Нужно сказать, что в Огневке они работали споро: ни у кого не бывало такого урожая, как у них; жили не по-дворянски, ни с кем, кроме родственников, да и то редко, не видались, работали, не покладая рук. И в 1906 году, когда он продал Огневку, у них было уже порядочное состояние. Руки у него огрубели, но все же он писал портреты, иногда удачные, а после революции, когда выгнали из дому и все деньги отняли, он портретами зарабатывал буквально на кусок хлеба, живя в полуразвалившейся хибарке за городом. Под старость у него появились дети: сын и дочь, от служанки, которая и оставила их у него. Он дал им свое имя, Настасья Карловна любила их [35, 133].
Сестра
Мария Алексеевна Бунина
Вера Николаевна Муромцева-Бунина:
Вошла молодая брюнетка с живыми горячими глазами, в белой блузке, черной юбке, и сразу очень оживленно стала занимать меня.
Я не поняла, что это Марья Алексеевна, — как не похожа была она на братьев! [35, 382]
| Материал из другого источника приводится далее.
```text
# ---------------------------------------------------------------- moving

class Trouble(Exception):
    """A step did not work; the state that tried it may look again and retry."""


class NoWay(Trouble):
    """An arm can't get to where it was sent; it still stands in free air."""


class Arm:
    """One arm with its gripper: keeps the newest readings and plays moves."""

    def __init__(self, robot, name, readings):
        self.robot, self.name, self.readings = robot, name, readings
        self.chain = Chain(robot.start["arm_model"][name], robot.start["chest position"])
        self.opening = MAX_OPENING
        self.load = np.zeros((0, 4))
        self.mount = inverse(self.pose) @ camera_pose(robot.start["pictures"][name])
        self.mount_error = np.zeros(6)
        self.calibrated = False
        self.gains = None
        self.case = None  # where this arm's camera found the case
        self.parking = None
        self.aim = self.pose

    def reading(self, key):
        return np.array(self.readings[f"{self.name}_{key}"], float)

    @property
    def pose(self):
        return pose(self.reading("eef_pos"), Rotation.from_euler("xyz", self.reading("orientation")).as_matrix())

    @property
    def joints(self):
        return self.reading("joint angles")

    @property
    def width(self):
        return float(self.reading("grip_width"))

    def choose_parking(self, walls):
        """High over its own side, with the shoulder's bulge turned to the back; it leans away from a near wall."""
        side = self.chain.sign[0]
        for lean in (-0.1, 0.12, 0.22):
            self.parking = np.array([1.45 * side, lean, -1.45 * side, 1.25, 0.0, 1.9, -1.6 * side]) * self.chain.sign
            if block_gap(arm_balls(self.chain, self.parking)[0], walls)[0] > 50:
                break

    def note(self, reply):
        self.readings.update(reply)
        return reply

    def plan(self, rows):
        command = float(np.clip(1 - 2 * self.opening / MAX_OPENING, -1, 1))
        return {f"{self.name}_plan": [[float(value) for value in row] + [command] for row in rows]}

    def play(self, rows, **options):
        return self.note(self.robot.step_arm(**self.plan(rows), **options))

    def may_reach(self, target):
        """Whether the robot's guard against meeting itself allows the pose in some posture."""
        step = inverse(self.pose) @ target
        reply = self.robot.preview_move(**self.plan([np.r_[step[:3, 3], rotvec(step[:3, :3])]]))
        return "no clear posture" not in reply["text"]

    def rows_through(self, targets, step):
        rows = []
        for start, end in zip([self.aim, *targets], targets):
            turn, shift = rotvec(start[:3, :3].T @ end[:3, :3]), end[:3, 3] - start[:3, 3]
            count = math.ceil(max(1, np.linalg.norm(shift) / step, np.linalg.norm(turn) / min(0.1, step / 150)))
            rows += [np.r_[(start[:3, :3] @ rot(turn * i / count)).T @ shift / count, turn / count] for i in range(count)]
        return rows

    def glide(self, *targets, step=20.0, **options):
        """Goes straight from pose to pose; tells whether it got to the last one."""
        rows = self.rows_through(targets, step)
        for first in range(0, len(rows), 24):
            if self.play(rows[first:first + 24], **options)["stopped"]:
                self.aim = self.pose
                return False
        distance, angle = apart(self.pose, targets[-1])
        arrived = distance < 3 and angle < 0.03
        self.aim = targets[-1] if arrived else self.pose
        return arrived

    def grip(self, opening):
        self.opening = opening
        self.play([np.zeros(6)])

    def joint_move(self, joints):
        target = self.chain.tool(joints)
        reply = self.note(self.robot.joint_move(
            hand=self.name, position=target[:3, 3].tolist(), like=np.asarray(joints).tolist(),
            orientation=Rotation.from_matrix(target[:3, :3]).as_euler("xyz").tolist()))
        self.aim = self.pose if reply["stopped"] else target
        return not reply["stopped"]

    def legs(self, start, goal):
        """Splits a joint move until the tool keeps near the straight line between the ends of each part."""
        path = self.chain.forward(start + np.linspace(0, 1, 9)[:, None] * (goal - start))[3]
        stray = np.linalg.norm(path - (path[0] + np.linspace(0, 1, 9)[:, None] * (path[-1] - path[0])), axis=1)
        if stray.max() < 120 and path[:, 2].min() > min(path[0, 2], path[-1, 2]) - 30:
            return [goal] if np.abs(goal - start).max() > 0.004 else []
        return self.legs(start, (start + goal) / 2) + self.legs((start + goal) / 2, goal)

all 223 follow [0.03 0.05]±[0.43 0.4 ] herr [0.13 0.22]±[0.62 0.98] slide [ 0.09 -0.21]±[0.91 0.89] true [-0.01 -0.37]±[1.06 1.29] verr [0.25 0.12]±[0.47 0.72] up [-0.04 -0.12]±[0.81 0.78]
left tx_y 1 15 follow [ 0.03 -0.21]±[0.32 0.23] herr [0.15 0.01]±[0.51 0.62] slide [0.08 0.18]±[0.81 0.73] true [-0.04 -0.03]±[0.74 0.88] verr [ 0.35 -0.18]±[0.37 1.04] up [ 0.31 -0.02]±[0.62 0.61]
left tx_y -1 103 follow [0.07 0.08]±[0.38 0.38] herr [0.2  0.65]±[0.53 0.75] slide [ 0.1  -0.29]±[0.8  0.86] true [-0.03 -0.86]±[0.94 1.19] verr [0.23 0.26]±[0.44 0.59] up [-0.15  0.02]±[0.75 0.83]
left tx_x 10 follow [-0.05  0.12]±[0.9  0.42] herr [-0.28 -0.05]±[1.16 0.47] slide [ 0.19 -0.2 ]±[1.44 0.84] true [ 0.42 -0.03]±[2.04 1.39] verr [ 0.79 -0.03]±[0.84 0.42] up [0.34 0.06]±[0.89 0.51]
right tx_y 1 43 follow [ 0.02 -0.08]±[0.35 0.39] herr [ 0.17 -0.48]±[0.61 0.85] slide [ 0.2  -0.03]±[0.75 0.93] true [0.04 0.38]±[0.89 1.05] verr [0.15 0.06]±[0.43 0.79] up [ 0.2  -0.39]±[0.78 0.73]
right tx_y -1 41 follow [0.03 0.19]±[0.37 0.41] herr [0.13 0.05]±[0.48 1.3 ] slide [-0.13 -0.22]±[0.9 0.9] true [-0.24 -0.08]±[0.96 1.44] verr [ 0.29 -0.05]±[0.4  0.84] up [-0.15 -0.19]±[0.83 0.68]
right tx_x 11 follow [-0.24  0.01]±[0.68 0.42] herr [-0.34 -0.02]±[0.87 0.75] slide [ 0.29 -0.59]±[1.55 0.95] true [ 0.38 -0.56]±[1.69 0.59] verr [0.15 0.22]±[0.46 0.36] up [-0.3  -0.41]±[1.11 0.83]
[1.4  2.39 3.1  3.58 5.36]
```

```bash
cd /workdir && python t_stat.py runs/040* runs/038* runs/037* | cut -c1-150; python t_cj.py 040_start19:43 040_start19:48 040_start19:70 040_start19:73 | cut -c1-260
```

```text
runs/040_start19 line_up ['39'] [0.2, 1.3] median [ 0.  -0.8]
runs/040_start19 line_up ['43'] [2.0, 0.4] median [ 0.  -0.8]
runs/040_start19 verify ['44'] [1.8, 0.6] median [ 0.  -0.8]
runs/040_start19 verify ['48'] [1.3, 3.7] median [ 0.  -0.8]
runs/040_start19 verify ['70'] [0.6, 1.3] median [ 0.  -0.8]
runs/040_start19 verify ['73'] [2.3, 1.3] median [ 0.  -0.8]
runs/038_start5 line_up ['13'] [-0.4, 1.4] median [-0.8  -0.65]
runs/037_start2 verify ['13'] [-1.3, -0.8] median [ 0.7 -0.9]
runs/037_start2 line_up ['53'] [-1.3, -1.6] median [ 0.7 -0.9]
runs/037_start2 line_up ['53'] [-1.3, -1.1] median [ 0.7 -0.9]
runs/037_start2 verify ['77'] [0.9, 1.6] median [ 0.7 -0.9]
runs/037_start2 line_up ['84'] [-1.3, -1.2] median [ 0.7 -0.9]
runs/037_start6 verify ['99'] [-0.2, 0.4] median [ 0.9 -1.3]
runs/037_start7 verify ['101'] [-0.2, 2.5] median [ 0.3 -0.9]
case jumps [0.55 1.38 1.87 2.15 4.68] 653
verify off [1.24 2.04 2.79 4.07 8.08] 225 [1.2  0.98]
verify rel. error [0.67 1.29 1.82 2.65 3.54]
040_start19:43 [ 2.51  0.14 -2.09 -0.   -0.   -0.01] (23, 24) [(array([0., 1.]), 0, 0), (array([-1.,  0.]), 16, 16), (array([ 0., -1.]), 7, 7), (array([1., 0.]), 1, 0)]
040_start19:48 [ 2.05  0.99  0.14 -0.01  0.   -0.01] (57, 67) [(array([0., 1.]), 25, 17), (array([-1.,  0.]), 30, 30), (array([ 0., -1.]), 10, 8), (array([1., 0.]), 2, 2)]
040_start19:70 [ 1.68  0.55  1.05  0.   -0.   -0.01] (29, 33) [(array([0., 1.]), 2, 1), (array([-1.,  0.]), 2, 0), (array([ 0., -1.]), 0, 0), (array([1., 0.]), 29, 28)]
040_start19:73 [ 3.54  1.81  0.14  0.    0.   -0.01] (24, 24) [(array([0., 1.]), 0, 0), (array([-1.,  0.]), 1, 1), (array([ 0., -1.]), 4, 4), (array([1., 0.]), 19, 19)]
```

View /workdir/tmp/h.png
Иван Алексеевич Бунин. В записи И. В. Одоевцевой:
Она была миловидной, мечтательной, нежной, грациозной девушкой. Нет, не красавицей, но очень привлекательной, стройной, с лучистыми глазами. Шестнадцать лет, а кругом никого, кто бы мог влюбиться в нее, в кого она могла бы влюбиться. Ведь это драма. Она часами расчесывала волосы перед зеркалом и смотрелась в него. Повязывала голову пестрым шарфом, надевала кружевные блузки, сквозь которые просвечивала ее молодая, высокая грудь. Она улыбалась мне, строила мне глазки и наивно кокетничала со мной, больше решительно ведь не с кем было. Я хвалил ее прически и бархатку на шее, это радовало ее. Она приходила в восторг, когда я приглашал ее пойти гулять со мной или просил ее спеть под гитару старинный романс. И так мило краснела от моих похвал и комплиментов! Мои стихи она выучивала наизусть, но, кроме них, ничего не читала. Меня она считала вторым Пушкиным — ничуть не хуже Пушкина. Впрочем, о существовании других поэтов у нее были самые смутные понятия. Я хотел познакомить ее с Лермонтовым и Тютчевым, но вскоре убедился, что это бесполезно. Кроме меня и Пушкина, для нее не существовало поэта. Я для нее был не только поэтом, но чем-то вроде божества. Как это ни удивительно, но она, несмотря на свою необразованность, была прелестной романтической русской девушкой. Не только чувствовала мои стихи, но и совсем не глупо о них судила. У нее был врожденный вкус. До своего брака. Ведь она вышла замуж за простого стрелочника — какой позорный брак, конечно. Потом на нее было грустно смотреть, — хотя ее муж казался очень порядочным, честным человеком, — так она изменилась! А я, когда ей было шестнадцать лет, был даже слегка влюблен — как Гете, как Шатобриан, как Байрон — в свою сестру, следуя романтической традиции, о которой я, впрочем, тогда еще и не слыхал [37, 286–287].